The Zcash Open Development Lab, or ZODL, announced that it had raised more than $25 million in a seed round to fund protocol development, privacy infrastructure, and work on the Zodl self-custodial mobile wallet. The financing gives the newly formed group a substantial runway to position itself as a major force in the next phase of Zcash development.
ZODL was created by core developers who left the Electric Coin Company after a governance dispute in January 2026. That split turned an internal conflict into a new, well-capitalized development effort led by former ECC engineering and product leadership, immediately putting governance and execution at the center of the Zcash story.
— Zashi → Zodl (@zodl_app) March 9, 2026
A concentrated bet on privacy infrastructure
The seed round drew backing from several high-profile crypto investors, underscoring strong venture interest in privacy-focused tooling. Participants included Paradigm, a16z Crypto, Coinbase Ventures, and Cypherpunk Technologies, which was publicly identified as committing $5 million.
ZODL said the new capital will be used to accelerate protocol enhancements, expand privacy infrastructure, and continue development of the Zodl mobile wallet, formerly known as Zashi. The stated goal is to push user-facing privacy tools closer to broader real-world adoption, giving the raise significance beyond treasury size alone.
The funding arrives only weeks after the January 2026 break with ECC, a rupture tied in part to governance tensions linked to the company’s nonprofit 501(c)(3) structure. What began as a dispute over organizational direction has now produced a separate developer group with its own funding base and product agenda.
Markets responded quickly to the announcement. ZEC rose about 4.1% to $217.80, reflecting a positive reaction after the token had fallen from a mid-November 2025 peak near $700 to around $184 by February 5, 2026. Some observers pointed to possible upside in the $290 to $300 range, while more bullish scenarios depended on stronger and more sustained buying interest.
Why the raise matters beyond price action
The round also fits a broader venture pattern described in the coverage. Crypto venture capital inflows increased in aggregate between March 2025 and March 2026 even as the number of individual deals declined, resulting in larger and more concentrated financings. In that context, ZODL’s raise looks less like an isolated event and more like part of a broader capital rotation toward fewer, higher-conviction bets.
For traders, the immediate implication is likely higher headline sensitivity and short-term volatility as markets react to the prospect of renewed development momentum and future product launches. For institutional treasuries and custodians, the round signals fresh institutional interest in privacy technology, but it also leaves clear execution and regulatory risks on the table.

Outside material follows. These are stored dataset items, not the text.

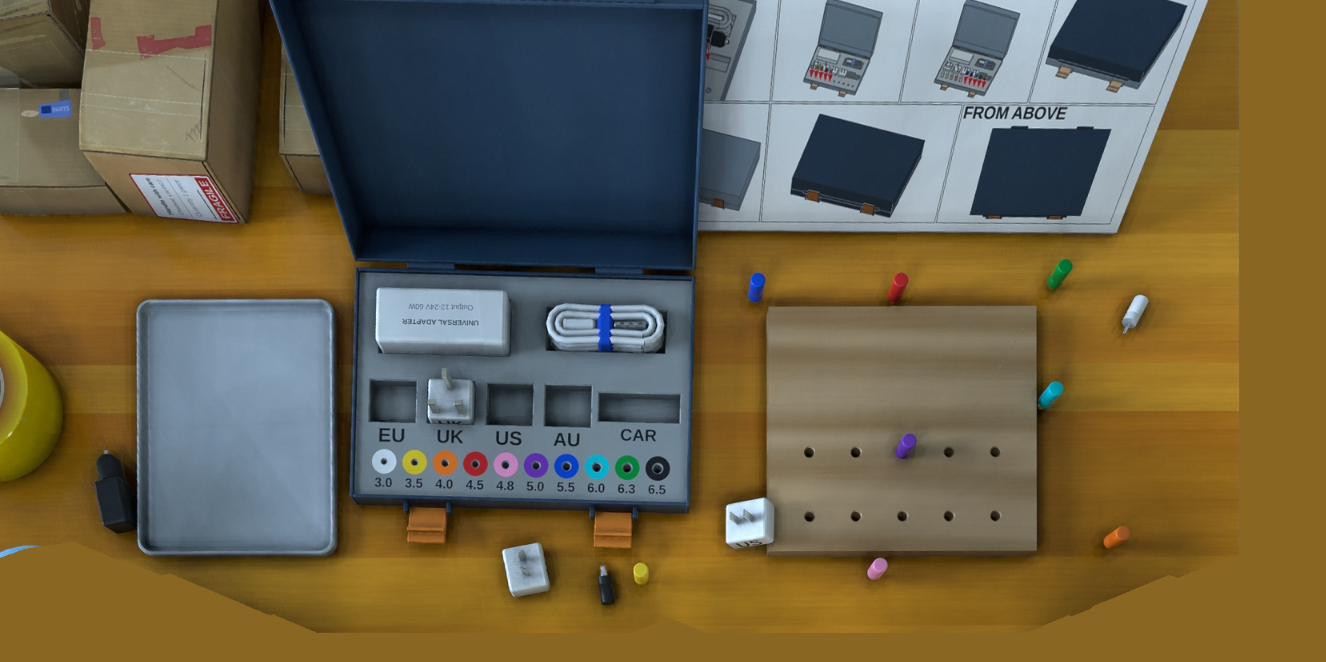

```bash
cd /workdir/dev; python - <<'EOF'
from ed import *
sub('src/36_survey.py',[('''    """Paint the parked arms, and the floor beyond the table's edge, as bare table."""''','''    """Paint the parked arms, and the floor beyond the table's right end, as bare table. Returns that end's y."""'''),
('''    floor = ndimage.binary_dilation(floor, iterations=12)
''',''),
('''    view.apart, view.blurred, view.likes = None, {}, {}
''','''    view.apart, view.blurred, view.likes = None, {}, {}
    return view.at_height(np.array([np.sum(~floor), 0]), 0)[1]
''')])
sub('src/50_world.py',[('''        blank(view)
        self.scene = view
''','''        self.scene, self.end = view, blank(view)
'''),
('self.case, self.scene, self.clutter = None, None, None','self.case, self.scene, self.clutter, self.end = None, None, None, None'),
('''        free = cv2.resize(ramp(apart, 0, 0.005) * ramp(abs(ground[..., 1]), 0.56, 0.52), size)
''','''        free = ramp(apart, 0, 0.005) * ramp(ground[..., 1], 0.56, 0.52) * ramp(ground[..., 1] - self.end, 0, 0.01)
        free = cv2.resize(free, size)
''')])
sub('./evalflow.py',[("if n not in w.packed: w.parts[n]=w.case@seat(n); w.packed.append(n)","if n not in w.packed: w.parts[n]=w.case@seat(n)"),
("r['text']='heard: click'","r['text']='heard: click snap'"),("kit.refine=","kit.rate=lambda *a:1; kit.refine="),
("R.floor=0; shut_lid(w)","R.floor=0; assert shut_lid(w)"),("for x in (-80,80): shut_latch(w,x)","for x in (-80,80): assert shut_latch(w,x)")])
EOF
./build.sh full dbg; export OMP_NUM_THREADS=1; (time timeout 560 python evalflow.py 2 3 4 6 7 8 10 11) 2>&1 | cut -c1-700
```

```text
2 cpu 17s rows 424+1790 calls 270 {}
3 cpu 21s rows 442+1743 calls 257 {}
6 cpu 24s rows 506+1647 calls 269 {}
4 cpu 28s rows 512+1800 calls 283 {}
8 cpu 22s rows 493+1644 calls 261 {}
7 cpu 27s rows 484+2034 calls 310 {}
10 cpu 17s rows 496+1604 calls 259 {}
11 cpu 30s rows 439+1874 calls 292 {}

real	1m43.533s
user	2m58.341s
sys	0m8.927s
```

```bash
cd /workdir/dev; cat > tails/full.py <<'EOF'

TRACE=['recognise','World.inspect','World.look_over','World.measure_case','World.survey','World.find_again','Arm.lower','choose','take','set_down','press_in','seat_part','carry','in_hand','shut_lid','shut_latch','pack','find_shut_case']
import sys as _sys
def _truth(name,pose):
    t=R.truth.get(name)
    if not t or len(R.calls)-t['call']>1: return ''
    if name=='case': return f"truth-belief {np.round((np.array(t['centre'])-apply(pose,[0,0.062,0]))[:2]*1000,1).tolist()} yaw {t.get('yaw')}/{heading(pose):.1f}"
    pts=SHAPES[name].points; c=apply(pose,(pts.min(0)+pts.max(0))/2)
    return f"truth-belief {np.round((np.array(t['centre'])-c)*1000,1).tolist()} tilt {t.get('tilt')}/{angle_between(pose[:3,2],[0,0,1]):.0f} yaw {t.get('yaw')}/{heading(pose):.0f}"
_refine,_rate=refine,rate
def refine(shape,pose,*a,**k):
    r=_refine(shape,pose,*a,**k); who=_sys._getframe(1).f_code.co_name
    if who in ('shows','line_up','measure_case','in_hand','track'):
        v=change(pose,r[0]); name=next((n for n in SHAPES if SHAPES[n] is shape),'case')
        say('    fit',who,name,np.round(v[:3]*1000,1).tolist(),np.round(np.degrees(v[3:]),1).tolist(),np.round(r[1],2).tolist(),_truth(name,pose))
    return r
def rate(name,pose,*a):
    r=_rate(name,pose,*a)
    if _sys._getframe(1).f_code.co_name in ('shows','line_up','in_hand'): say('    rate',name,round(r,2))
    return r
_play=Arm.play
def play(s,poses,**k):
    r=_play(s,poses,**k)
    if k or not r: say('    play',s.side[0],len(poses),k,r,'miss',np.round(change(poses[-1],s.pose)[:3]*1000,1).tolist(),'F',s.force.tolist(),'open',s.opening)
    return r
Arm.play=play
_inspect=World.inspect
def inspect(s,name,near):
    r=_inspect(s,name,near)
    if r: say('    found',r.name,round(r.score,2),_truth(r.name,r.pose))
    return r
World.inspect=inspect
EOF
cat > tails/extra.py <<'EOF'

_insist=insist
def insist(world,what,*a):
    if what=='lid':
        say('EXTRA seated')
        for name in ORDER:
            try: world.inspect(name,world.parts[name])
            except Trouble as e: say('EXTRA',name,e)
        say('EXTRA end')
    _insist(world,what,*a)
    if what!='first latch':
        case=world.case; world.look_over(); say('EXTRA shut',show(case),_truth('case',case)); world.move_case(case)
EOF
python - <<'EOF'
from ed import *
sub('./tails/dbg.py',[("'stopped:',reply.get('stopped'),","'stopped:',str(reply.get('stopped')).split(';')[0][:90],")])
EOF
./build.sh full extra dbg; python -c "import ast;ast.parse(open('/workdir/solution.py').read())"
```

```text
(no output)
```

The larger question now is whether concentrated backing can translate into product delivery and stronger user adoption. Market participants will be watching ZODL’s release schedule, wallet progress, and any on-chain proposals that could influence upgrade mechanics or developer control, because those milestones may determine whether renewed interest in privacy infrastructure eventually translates into stronger flows into ZEC.